In recent years, as my own athletic past creaks toward oblivion, I’ve often wondered where these hybrid highflyers come from. Are they born or made? What are some of the costs and benefits of a dual identity? Do the two poles of that persona only repel one another or do they also attract and reinforce each other? Do scholar-athletes ever lose their bona fides or do they continue to draw sustenance from their young reputations and self-images?

To answer these questions, I’ve done no research and conducted no polls. I’ve only read a couple of sports biographies, talked with a few friends who used to fit the category, and dredged my failing memory. Having chosen to cannibalize my own lean experience as a scholar-jock, I’ve had to proceed in the vain belief that my experience is, in its essentials, not wildly different from that of many others. In their relative mediocrity, my credentials as an ex-scholar-athlete may speak more credibly for the species as a whole than would those of the rare talents who command the attention of the Rhodes Committees and the Fourth Estate.

As a scholar I was definitely a late bloomer. To judge by my freshman grades at Yale, I was destined for the groves of academe only as a picker or packer: my first-quarter average was a juicy 69 (a fact of great comfort to my college-bound sons). Only by dint of stark terror and overtime “grinding” did I eventually get the hang of it. After my junior year, a happy stint at the Oxford International Summer School and the discovery in the Bodleian of the author-annotated political treatise that would become the subject of my senior honors thesis seemed to confirm my nascent belief that I had been tapped by Clio for a scholarly life (though I had only the faintest notion of what that entailed).

So off I went to Trinity College, Cambridge to garner a Ph. D. (the D. Phil is Oxford’s concession to American credentialism). While writing my dissertation on John Locke, I prematurely launched my hoped-for scholarly career by publishing three short articles, two of which were Caesareaned from the dissertation; the other was the love child of a more innocent commencement-summer fling. By the time I left England with a first draft, my athletic career was also ready to enter a new phase; the hyphenated scholar-athlete was about to come unhinged.

The paperwork on the jock side of my vita is somewhat longer but no more breathtaking. There are no Olympic medals or world records on my walls. In a small upstate New York high school I was the captain of a winning basketball team; I even attended Bob Cousy’s summer camp to sharpen my skills (and played the lousiest ball of my life for a solid week). In track I was only an average sprinter but the first person in our region to broad-jump (as it was then called) 20 feet.

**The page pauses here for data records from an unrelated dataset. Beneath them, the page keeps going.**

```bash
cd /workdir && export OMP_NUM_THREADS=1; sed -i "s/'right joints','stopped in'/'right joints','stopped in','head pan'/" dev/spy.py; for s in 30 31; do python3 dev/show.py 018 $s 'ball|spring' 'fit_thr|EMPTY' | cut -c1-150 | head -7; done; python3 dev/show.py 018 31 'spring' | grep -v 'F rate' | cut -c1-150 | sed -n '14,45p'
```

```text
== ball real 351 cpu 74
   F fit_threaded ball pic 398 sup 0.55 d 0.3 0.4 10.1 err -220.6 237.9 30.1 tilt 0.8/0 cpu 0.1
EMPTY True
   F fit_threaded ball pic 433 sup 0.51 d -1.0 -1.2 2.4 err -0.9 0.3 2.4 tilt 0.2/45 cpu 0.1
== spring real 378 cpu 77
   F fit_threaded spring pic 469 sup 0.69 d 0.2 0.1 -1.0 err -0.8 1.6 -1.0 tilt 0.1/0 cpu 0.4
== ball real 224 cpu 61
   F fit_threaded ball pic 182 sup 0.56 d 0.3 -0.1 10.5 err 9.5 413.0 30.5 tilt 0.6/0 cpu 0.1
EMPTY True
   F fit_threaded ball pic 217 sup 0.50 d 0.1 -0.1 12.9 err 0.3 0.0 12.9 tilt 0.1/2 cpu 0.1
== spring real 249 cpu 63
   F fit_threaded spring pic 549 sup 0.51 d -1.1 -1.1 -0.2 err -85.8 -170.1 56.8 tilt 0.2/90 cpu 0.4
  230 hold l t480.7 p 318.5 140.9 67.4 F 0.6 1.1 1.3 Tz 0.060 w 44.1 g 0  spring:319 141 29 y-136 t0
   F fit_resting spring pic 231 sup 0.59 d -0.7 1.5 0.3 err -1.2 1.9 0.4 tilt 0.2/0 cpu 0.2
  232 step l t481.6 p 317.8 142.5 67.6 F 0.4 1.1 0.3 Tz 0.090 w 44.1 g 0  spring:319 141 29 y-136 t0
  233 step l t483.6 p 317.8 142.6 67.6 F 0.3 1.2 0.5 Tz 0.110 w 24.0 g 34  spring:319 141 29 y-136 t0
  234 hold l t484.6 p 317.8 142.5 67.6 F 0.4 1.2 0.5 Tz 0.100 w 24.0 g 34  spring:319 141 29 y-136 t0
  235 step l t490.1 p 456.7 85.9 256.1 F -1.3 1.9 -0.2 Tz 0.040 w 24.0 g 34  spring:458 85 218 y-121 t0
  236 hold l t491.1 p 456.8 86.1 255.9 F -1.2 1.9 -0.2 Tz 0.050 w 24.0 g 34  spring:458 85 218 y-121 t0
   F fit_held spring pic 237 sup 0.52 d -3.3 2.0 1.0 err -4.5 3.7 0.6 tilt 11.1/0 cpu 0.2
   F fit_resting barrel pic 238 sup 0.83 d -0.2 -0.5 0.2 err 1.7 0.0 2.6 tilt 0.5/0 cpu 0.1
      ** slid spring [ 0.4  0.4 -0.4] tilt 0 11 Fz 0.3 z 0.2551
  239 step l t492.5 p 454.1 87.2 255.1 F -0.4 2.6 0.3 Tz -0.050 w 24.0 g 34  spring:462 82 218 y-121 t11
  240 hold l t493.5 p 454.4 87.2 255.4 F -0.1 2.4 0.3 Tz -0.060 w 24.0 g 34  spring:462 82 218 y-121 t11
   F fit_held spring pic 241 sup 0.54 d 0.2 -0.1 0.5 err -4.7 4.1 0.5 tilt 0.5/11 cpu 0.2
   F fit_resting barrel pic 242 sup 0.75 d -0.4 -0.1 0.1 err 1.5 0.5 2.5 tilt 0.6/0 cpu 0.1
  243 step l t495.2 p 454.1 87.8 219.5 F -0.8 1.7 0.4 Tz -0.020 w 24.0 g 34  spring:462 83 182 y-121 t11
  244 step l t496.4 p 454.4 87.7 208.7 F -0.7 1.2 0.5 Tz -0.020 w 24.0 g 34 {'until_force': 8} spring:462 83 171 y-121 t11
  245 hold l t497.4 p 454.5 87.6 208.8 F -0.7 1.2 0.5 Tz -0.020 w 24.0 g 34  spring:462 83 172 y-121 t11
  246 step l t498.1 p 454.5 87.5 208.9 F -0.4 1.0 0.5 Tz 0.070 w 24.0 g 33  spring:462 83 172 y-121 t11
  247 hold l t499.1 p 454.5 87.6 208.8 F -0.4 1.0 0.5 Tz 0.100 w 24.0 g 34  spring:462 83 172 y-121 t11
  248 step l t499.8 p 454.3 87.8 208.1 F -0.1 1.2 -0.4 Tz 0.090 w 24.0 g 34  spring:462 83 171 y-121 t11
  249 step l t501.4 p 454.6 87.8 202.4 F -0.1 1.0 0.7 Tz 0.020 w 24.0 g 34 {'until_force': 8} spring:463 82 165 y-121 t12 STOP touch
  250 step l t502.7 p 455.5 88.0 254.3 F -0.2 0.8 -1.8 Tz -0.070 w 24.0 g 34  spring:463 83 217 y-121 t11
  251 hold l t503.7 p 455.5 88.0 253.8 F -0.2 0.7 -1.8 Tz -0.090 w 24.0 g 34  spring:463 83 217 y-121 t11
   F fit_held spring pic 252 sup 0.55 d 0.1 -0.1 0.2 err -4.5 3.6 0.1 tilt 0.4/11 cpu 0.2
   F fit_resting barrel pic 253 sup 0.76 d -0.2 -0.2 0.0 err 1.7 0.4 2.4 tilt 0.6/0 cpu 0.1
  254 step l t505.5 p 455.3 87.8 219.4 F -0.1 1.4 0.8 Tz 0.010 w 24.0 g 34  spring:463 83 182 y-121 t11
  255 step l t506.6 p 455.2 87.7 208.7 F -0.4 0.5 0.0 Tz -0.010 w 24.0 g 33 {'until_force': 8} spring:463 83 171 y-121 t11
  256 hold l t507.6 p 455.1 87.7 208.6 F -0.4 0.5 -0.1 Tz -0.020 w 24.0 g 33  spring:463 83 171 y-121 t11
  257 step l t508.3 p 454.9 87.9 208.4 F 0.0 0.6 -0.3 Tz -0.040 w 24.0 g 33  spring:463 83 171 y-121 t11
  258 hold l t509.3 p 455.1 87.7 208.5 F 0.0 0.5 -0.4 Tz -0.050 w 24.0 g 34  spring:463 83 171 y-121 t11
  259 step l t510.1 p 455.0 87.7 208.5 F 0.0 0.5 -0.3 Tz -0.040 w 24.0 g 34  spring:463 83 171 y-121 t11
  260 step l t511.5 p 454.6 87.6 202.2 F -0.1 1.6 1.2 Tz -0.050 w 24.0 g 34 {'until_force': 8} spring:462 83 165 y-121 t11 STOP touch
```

At Yale I switched my allegiance wholly to track, set the indoor long-jump record at 24′1 ¾″ (which my history advisee Calvin Hill, the future Dallas Cowboy star, cruelly smashed a few years later—off the wrong foot!) and the outdoor triple-jump record at 47′9½″ (which lasted an even shorter time). In the process I won a few Heptagonal (Ivy League plus Army and Navy) titles but always went nowhere in the IC4As, the big northeastern regionals.

As a graduate student at Cambridge, I won two Blues in track (“athletics”) and two half-Blues in basketball (a still-suspect American import). For the latter team, a global gallimaufry of rank amateurs, I was often the high scorer by default, except when we played Oxford; then I saw more of John Wideman’s hand than the rim. Since two players from each team had to be, a young Egyptian and I were selected (somewhat anomalously) for the All-England Junior Team. In track, before chilblains had time to form, I set the Cambridge record in the long jump and won the British Universities title. At the annual “Varsity” (Oxford-Cambridge) grudge match at White City Stadium in London, I won the long and triple jumps two years in a row.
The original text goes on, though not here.